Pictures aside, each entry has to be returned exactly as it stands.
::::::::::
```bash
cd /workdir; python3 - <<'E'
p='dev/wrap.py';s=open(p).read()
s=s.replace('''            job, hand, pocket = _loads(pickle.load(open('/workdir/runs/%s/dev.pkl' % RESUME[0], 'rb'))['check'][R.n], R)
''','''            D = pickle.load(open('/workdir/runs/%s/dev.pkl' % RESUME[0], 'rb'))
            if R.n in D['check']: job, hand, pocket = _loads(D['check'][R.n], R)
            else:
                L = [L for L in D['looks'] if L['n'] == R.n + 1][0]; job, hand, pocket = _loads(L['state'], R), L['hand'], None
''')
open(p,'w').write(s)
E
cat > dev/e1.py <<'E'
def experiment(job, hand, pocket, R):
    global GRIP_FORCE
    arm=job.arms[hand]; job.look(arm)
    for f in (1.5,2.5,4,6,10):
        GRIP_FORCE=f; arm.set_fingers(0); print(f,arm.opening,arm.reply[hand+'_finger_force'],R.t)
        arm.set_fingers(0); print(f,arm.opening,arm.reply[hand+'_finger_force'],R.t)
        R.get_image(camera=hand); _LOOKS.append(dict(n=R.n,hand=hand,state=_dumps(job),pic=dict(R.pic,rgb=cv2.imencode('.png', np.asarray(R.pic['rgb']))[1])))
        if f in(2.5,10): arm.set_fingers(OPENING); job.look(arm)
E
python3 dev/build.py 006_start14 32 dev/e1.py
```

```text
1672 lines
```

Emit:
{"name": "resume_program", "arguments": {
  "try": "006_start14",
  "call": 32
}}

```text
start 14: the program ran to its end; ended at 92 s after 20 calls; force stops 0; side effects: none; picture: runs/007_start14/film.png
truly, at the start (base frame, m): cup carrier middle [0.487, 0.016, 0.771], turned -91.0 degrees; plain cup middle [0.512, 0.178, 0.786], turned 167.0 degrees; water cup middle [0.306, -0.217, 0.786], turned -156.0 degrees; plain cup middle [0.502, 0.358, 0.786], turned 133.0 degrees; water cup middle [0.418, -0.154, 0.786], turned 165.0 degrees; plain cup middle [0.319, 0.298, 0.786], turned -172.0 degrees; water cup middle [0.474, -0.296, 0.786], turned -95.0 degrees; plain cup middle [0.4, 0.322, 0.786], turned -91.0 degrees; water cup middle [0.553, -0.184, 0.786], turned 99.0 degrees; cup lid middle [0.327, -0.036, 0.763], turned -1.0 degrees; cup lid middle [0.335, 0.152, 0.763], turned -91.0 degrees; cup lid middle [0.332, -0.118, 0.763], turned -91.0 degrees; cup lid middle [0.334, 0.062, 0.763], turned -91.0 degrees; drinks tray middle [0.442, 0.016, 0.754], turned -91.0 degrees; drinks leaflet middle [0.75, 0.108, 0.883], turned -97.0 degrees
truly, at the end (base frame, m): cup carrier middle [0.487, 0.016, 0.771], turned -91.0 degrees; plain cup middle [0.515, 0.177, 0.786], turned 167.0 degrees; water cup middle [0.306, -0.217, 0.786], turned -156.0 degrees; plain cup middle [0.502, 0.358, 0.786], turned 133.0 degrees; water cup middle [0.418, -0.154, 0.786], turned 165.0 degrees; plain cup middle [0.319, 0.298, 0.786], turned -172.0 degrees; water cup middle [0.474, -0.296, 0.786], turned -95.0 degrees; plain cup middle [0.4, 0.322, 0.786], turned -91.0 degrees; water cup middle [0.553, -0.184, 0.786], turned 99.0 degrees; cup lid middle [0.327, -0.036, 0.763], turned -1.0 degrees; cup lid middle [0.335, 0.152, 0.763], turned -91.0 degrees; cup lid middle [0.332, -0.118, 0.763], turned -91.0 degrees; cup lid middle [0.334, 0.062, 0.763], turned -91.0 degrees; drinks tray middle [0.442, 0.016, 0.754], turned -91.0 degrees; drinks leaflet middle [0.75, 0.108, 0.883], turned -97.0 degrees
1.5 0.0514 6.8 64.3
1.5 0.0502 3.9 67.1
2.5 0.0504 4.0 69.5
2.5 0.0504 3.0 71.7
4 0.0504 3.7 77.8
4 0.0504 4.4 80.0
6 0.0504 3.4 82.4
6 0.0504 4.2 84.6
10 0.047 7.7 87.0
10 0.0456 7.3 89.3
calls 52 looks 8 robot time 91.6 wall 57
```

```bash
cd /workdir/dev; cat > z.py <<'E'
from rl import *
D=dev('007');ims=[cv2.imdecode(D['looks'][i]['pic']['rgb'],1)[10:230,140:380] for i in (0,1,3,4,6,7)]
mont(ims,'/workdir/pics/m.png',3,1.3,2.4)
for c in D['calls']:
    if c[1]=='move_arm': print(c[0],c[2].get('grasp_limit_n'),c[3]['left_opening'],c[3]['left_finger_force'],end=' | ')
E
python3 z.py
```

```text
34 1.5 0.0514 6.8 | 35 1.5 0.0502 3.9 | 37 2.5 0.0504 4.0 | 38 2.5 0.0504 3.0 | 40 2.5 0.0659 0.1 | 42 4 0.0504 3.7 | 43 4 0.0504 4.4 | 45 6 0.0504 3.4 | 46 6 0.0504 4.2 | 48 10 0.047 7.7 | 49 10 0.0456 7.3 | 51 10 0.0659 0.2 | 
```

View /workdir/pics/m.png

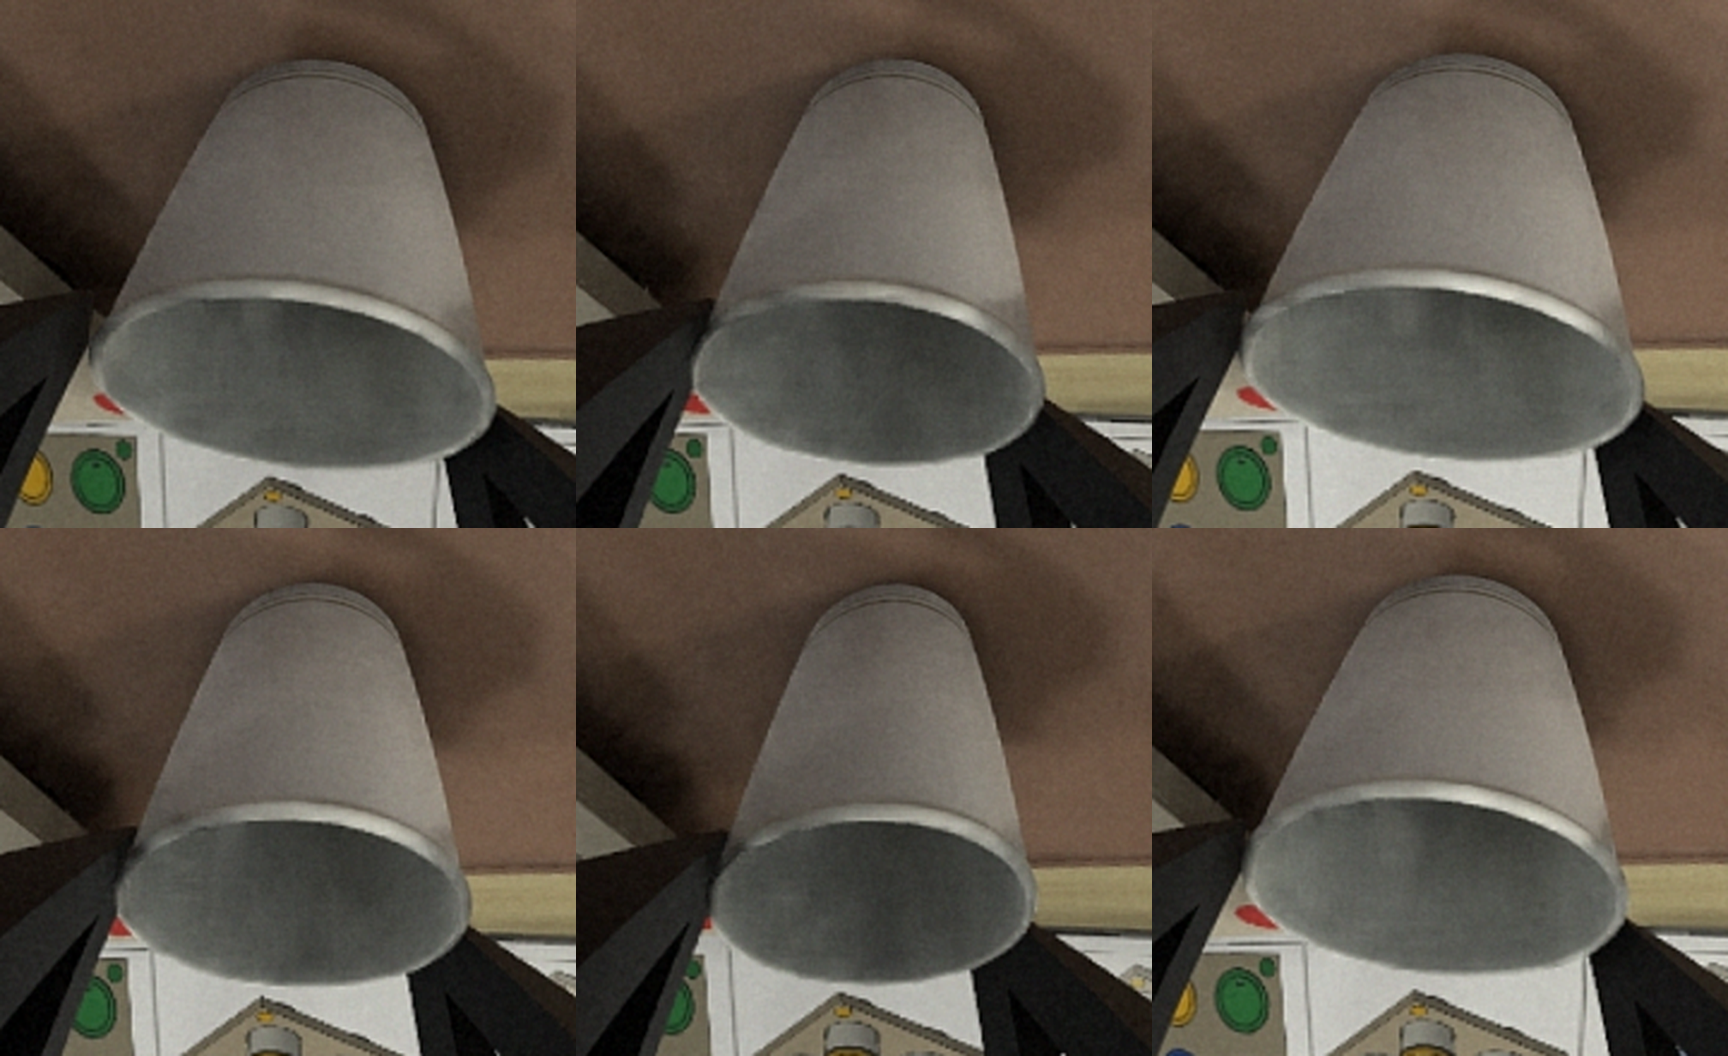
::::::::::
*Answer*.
```bash
cd /workdir; python3 - <<'E'
p='dev/wrap.py';s=open(p).read()
s=s.replace('''            job, hand, pocket = _loads(pickle.load(open('/workdir/runs/%s/dev.pkl' % RESUME[0], 'rb'))['check'][R.n], R)
''','''            D = pickle.load(open('/workdir/runs/%s/dev.pkl' % RESUME[0], 'rb'))
            if R.n in D['check']: job, hand, pocket = _loads(D['check'][R.n], R)
            else:
                L = [L for L in D['looks'] if L['n'] == R.n + 1][0]; job, hand, pocket = _loads(L['state'], R), L['hand'], None
''')
open(p,'w').write(s)
E
cat > dev/e1.py <<'E'
def experiment(job, hand, pocket, R):
    global GRIP_FORCE
    arm=job.arms[hand]; job.look(arm)
    for f in (1.5,2.5,4,6,10):
        GRIP_FORCE=f; arm.set_fingers(0); print(f,arm.opening,arm.reply[hand+'_finger_force'],R.t)
        arm.set_fingers(0); print(f,arm.opening,arm.reply[hand+'_finger_force'],R.t)
        R.get_image(camera=hand); _LOOKS.append(dict(n=R.n,hand=hand,state=_dumps(job),pic=dict(R.pic,rgb=cv2.imencode('.png', np.asarray(R.pic['rgb']))[1])))
        if f in(2.5,10): arm.set_fingers(OPENING); job.look(arm)
E
python3 dev/build.py 006_start14 32 dev/e1.py
```

```text
1672 lines
```

Emit:
{"name": "resume_program", "arguments": {
  "try": "006_start14",
  "call": 32
}}

```text
start 14: the program ran to its end; ended at 92 s after 20 calls; force stops 0; side effects: none; picture: runs/007_start14/film.png
truly, at the start (base frame, m): cup carrier middle [0.487, 0.016, 0.771], turned -91.0 degrees; plain cup middle [0.512, 0.178, 0.786], turned 167.0 degrees; water cup middle [0.306, -0.217, 0.786], turned -156.0 degrees; plain cup middle [0.502, 0.358, 0.786], turned 133.0 degrees; water cup middle [0.418, -0.154, 0.786], turned 165.0 degrees; plain cup middle [0.319, 0.298, 0.786], turned -172.0 degrees; water cup middle [0.474, -0.296, 0.786], turned -95.0 degrees; plain cup middle [0.4, 0.322, 0.786], turned -91.0 degrees; water cup middle [0.553, -0.184, 0.786], turned 99.0 degrees; cup lid middle [0.327, -0.036, 0.763], turned -1.0 degrees; cup lid middle [0.335, 0.152, 0.763], turned -91.0 degrees; cup lid middle [0.332, -0.118, 0.763], turned -91.0 degrees; cup lid middle [0.334, 0.062, 0.763], turned -91.0 degrees; drinks tray middle [0.442, 0.016, 0.754], turned -91.0 degrees; drinks leaflet middle [0.75, 0.108, 0.883], turned -97.0 degrees
truly, at the end (base frame, m): cup carrier middle [0.487, 0.016, 0.771], turned -91.0 degrees; plain cup middle [0.515, 0.177, 0.786], turned 167.0 degrees; water cup middle [0.306, -0.217, 0.786], turned -156.0 degrees; plain cup middle [0.502, 0.358, 0.786], turned 133.0 degrees; water cup middle [0.418, -0.154, 0.786], turned 165.0 degrees; plain cup middle [0.319, 0.298, 0.786], turned -172.0 degrees; water cup middle [0.474, -0.296, 0.786], turned -95.0 degrees; plain cup middle [0.4, 0.322, 0.786], turned -91.0 degrees; water cup middle [0.553, -0.184, 0.786], turned 99.0 degrees; cup lid middle [0.327, -0.036, 0.763], turned -1.0 degrees; cup lid middle [0.335, 0.152, 0.763], turned -91.0 degrees; cup lid middle [0.332, -0.118, 0.763], turned -91.0 degrees; cup lid middle [0.334, 0.062, 0.763], turned -91.0 degrees; drinks tray middle [0.442, 0.016, 0.754], turned -91.0 degrees; drinks leaflet middle [0.75, 0.108, 0.883], turned -97.0 degrees
1.5 0.0514 6.8 64.3
1.5 0.0502 3.9 67.1
2.5 0.0504 4.0 69.5
2.5 0.0504 3.0 71.7
4 0.0504 3.7 77.8
4 0.0504 4.4 80.0
6 0.0504 3.4 82.4
6 0.0504 4.2 84.6
10 0.047 7.7 87.0
10 0.0456 7.3 89.3
calls 52 looks 8 robot time 91.6 wall 57
```

```bash
cd /workdir/dev; cat > z.py <<'E'
from rl import *
D=dev('007');ims=[cv2.imdecode(D['looks'][i]['pic']['rgb'],1)[10:230,140:380] for i in (0,1,3,4,6,7)]
mont(ims,'/workdir/pics/m.png',3,1.3,2.4)
for c in D['calls']:
    if c[1]=='move_arm': print(c[0],c[2].get('grasp_limit_n'),c[3]['left_opening'],c[3]['left_finger_force'],end=' | ')
E
python3 z.py
```

```text
34 1.5 0.0514 6.8 | 35 1.5 0.0502 3.9 | 37 2.5 0.0504 4.0 | 38 2.5 0.0504 3.0 | 40 2.5 0.0659 0.1 | 42 4 0.0504 3.7 | 43 4 0.0504 4.4 | 45 6 0.0504 3.4 | 46 6 0.0504 4.2 | 48 10 0.047 7.7 | 49 10 0.0456 7.3 | 51 10 0.0659 0.2 | 
```

View /workdir/pics/m.png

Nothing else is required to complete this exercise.